May Su
About May Su
Independent director of Onto Innovation since March 2022; age 67. Su is a semiconductor capital equipment veteran with 40+ years of operating leadership, including CEO of Kateeva (2020–2022), and senior roles at Brooks Automation, Crossing Automation (acq. by Brooks), Nova Measuring Instruments, Aviza, New-Wave Research, KLA-Tencor, and Lam Research. Education: B.S. Mechanical Engineering (Cornell), M.S. Mechanical Engineering (UC Berkeley), MBA (Santa Clara University, Leavey). She also serves on the board of Applied Engineering, Inc.
Past Roles
| Organization | Role | Tenure | Committees/Impact |
|---|---|---|---|
| Kateeva, Inc. | Chief Executive Officer | Mar 2020 – Oct 2022 | Led operations in inkjet deposition equipment; board director (2020–2022) |
| Kateeva, Inc. | Chief Marketing Officer; SVP Sales | CMO Jan 2018–May 2019; SVP Sales May 2019–Mar 2020 | Drove commercial strategy and sales execution |
| Brooks Automation, Inc. | VP Strategic Marketing; VP Strategic OEM Sales | 2012 – 2016 | Strategic positioning and OEM relationships |
| Crossing Automation Inc. | VP & GM | 2009 – 2012 | Fab/tool automation; company acquired by Brooks in 2012 |
| Nova Measuring Instruments | President, U.S. & European Field Operations | Prior to Crossing; years not specified | Metrology field operations leadership |
| Aviza Technology; New-Wave Research; KLA-Tencor; Lam Research | Senior management roles | Prior years, not specified | Various senior roles across semiconductor equipment |
| Independent consultant | Consultant | 2016 – 2018 | Strategic advisory |
External Roles
| Organization | Role | Tenure |
|---|---|---|
| Applied Engineering, Inc. | Director | Current (as disclosed) |
| Kateeva, Inc. | Director | 2020 – 2022 |
Board Governance
- Committee assignments: Compensation Committee (Chair); Nominating & Governance Committee (member) .
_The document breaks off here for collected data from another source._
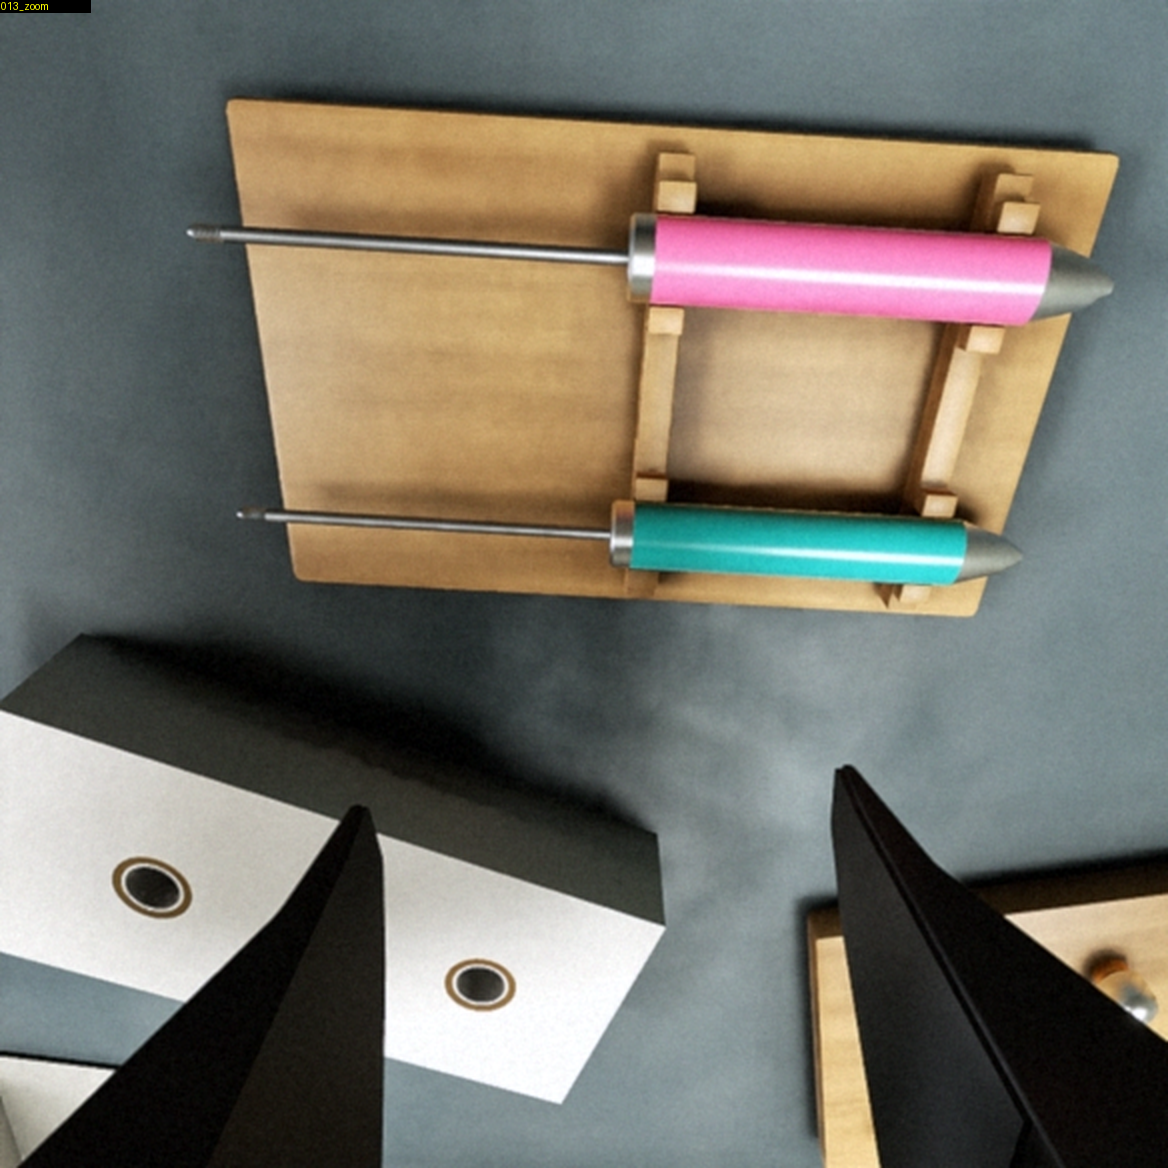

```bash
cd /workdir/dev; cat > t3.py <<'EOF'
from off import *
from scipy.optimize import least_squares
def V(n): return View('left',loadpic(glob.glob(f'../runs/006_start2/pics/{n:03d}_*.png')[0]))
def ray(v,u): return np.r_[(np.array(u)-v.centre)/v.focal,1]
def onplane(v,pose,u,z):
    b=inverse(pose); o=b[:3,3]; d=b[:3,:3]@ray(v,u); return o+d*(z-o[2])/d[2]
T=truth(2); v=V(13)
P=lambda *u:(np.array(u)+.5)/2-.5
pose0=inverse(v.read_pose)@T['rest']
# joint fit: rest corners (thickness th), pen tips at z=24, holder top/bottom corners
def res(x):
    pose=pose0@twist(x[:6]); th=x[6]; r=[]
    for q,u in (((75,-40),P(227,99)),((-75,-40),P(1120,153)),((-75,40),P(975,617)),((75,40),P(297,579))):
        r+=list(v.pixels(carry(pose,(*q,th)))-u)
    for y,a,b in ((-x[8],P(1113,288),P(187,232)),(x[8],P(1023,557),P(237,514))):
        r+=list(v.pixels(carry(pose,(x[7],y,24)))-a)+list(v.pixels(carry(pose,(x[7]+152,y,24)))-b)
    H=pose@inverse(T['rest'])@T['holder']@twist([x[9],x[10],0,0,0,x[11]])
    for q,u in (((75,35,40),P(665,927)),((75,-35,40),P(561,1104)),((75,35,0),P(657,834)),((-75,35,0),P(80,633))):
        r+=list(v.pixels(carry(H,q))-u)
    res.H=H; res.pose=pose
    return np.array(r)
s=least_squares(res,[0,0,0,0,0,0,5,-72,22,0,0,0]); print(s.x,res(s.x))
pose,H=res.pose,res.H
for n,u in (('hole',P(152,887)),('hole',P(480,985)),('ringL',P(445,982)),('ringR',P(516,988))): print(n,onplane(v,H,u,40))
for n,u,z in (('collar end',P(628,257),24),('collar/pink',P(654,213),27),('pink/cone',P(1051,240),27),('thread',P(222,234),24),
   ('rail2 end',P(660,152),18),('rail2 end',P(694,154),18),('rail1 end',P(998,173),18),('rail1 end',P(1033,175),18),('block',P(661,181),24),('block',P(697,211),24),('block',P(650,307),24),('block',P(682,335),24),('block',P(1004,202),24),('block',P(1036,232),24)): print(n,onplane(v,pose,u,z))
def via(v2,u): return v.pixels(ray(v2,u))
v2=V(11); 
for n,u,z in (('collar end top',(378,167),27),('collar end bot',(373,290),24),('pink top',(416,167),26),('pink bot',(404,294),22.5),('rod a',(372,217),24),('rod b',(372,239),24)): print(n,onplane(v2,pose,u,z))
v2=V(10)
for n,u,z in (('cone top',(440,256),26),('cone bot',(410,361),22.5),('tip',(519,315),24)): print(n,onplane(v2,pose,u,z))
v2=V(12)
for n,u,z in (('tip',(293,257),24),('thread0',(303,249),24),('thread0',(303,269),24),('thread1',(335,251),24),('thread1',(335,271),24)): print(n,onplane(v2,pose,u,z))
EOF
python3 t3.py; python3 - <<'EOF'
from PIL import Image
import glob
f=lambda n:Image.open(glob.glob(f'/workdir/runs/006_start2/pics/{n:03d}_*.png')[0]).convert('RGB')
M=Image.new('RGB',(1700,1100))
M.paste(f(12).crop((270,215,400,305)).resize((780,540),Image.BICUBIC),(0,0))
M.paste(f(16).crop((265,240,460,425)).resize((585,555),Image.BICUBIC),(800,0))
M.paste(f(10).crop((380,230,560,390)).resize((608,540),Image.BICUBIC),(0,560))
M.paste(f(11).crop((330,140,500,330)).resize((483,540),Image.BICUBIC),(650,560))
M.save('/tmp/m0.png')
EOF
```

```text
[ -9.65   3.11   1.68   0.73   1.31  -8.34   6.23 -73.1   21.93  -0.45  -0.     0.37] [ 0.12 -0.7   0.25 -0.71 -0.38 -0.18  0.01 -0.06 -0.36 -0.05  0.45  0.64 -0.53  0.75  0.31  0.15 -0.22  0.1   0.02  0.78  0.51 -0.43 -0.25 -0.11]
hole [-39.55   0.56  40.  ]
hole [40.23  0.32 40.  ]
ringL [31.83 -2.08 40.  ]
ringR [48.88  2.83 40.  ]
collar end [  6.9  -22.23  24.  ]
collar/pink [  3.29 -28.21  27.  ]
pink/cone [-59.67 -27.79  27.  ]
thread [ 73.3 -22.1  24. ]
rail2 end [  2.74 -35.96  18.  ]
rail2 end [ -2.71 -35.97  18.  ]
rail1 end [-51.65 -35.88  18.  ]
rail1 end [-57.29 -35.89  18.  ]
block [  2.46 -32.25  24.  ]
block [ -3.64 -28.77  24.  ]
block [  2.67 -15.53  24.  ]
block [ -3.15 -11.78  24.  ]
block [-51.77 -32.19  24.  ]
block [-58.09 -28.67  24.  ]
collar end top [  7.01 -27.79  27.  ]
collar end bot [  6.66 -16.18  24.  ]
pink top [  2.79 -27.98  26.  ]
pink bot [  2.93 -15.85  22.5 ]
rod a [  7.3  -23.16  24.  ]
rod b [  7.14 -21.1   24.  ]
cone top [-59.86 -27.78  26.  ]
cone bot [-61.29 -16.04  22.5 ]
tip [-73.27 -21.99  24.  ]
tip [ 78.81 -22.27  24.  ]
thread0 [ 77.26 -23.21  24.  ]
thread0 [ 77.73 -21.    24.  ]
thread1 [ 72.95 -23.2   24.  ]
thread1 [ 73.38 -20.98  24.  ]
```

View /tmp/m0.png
- Independence: Board-determined independent director under NYSE/SEC standards .
- Attendance: In 2024, each incumbent director attended at least 93% of Board and applicable committee meetings; Board met six times with four executive sessions of independent directors .
- Committee activity (2024): Audit Committee 10 meetings; Compensation Committee 5; Nominating & Governance 5; M&A 5 .
Fixed Compensation
| Element | Standard Policy Amount | Frequency/Notes |
|---|---|---|
| Annual Board Retainer (cash) | $70,000 | Paid quarterly beginning May 2024 (Mar 1, Jun 1, Sep 1, Dec 1) |
| Committee Chair Stipend – Compensation | $20,000 | Annual |
| Committee Member – Nominating & Governance | $5,000 | Annual |
| Annual Equity Grant (RSUs) | $185,000 | Granted at/near Annual Meeting; shares = $ amount ÷ closing price |
| Initial Equity Grant (RSUs) | $185,000 | Prorated based on quarters to next annual grant; typical 1-year vest |
2024 actual compensation for May Su:
| Name | Fees Earned/Paid in Cash | Stock Awards (grant-date fair value) | Total |
|---|---|---|---|
| May Su | $71,250 | $185,156 | $256,406 |
Notes:
- 2024 cash reflects three quarterly payments due to schedule change in May 2024; future periods will reflect four payments .
Performance Compensation
| Equity Component | Grant Details | Outstanding | Vesting |
|---|---|---|---|
| Annual RSU grant (2024) | $185,156 grant-date fair value | 809 RSUs outstanding as of 12/28/2024 | Director equity awards typically vest on 1st anniversary of grant |
| Annual RSU grant (2025) | 2,114 shares awarded 5/21/2025 (Form 4) | Post-transaction ownership 7,223 shares (common) | Not specified in Form 4; company policy typically 1-year vest |
No director options or performance share units are disclosed; director equity is RSU-based with time-based vesting; no non-equity incentive plan compensation or pensions for directors in 2024 .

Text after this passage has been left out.